Integrating Data Into Fun

George Livingston, tech leader for The Escape Game, enjoys handling the tech needs of the events company as much as the company’s customers do experiencing its offerings.

The Escape Game offers an innovative and fun product: a live 60-minute “adventure” that people participate in, either within stores at malls and other locations in many of the country’s large metropolitan areas, or online. Families, friends, couples and corporate groups choose from various game themes such as a 1950s prison, deep space or even a classic art heist, then team up to follow clues, solve puzzles and complete their “mission” in under 60 minutes.

George Livingston, senior director of product and software development at the fast-growing entertainment company based in Nashville, says leading the tech needs of The Escape Game is just as cool as experiencing the product. He spoke with StrategicCIO360 about measuring joy, the importance of knowing when to remove tech and how to build asynchronous collaboration among employees.

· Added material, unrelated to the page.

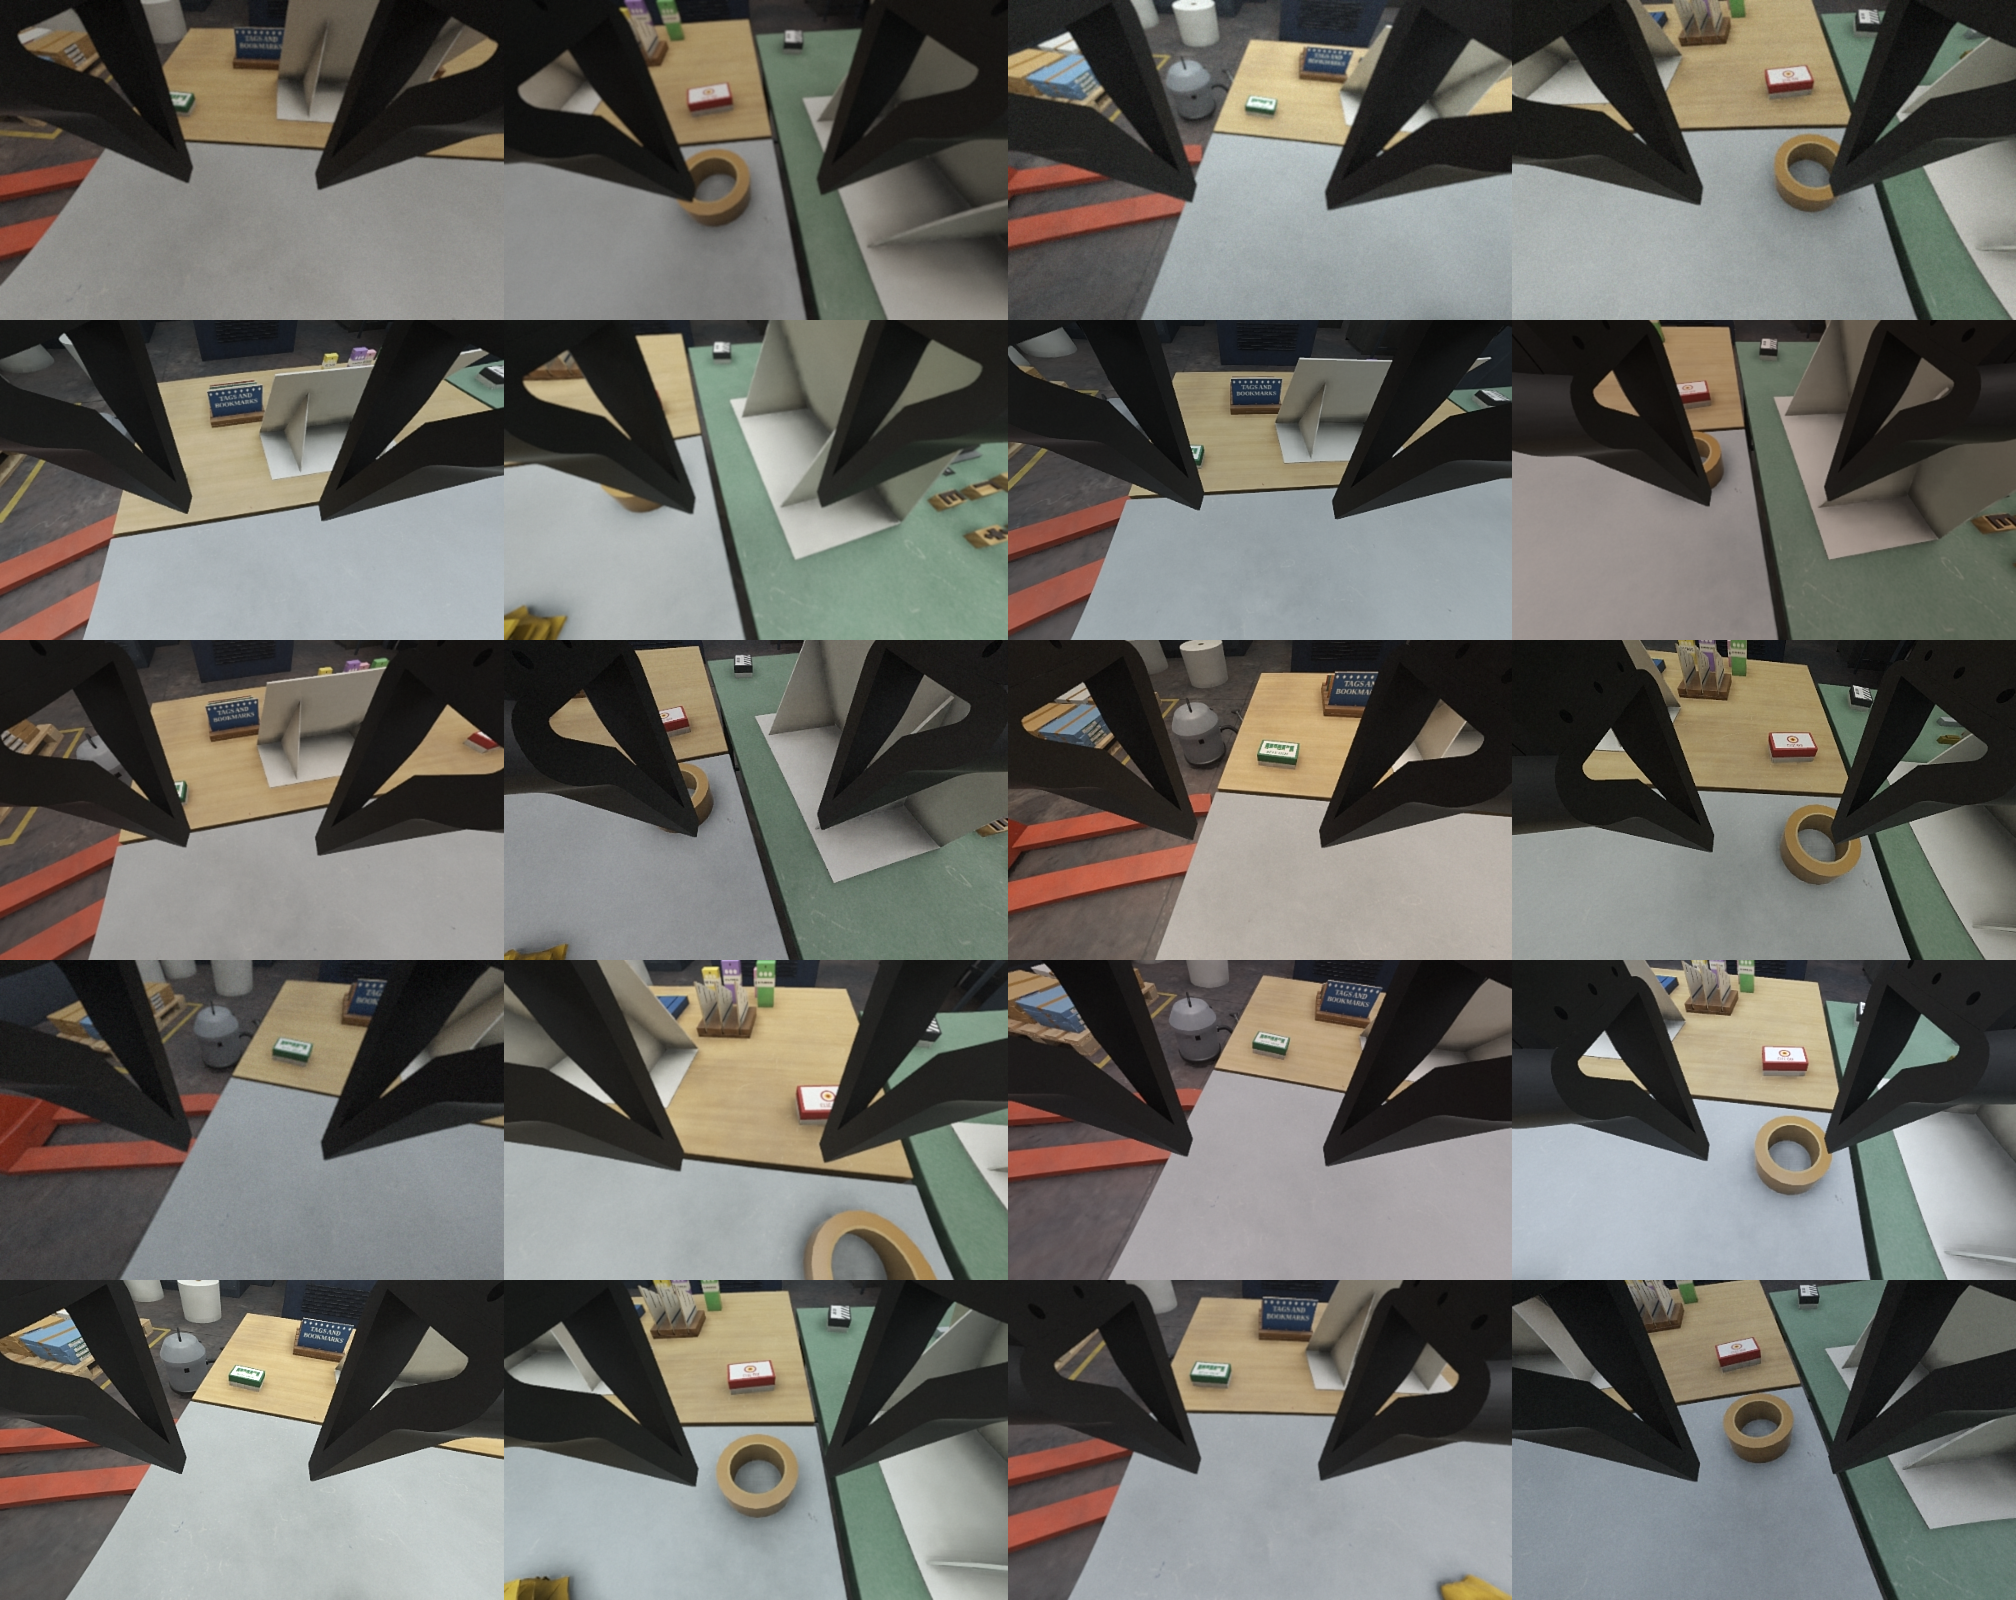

Can you tell us how you integrate data into product/experience development for The Escape Game?

Our mission is to design and deliver epic interactive experiences for every single guest. Since Covid, we’ve developed and diversified our product lines to include digital hosted team-building experiences as well as on/off site hosted team-building experiences, which presents interesting and fun product data challenges.

How do you measure fun? How do you measure the engagement of an in-person or online group? What are the ingredients that make team building experiences special? Answering these questions demands our product teams gather and synthesize data in creative new ways.

We observe dozens of games each week and debrief with guests to probe deeper into specific aspects of their experience. We care deeply about engagement and camaraderie and look at things like, how often is each player interacting with others throughout the experience? We’re looking for moments that create laughter and joy, or moments that are too challenging.

All of this data informs our game and technology development processes, as well as how our world-class operations teams execute our experiences. At the end of the day, the insights and lessons our teams extract from data is what matters. If you have a mountain of data but no one can make use of it, what’s the point?

What types of technologies are CIOs implementing in their companies?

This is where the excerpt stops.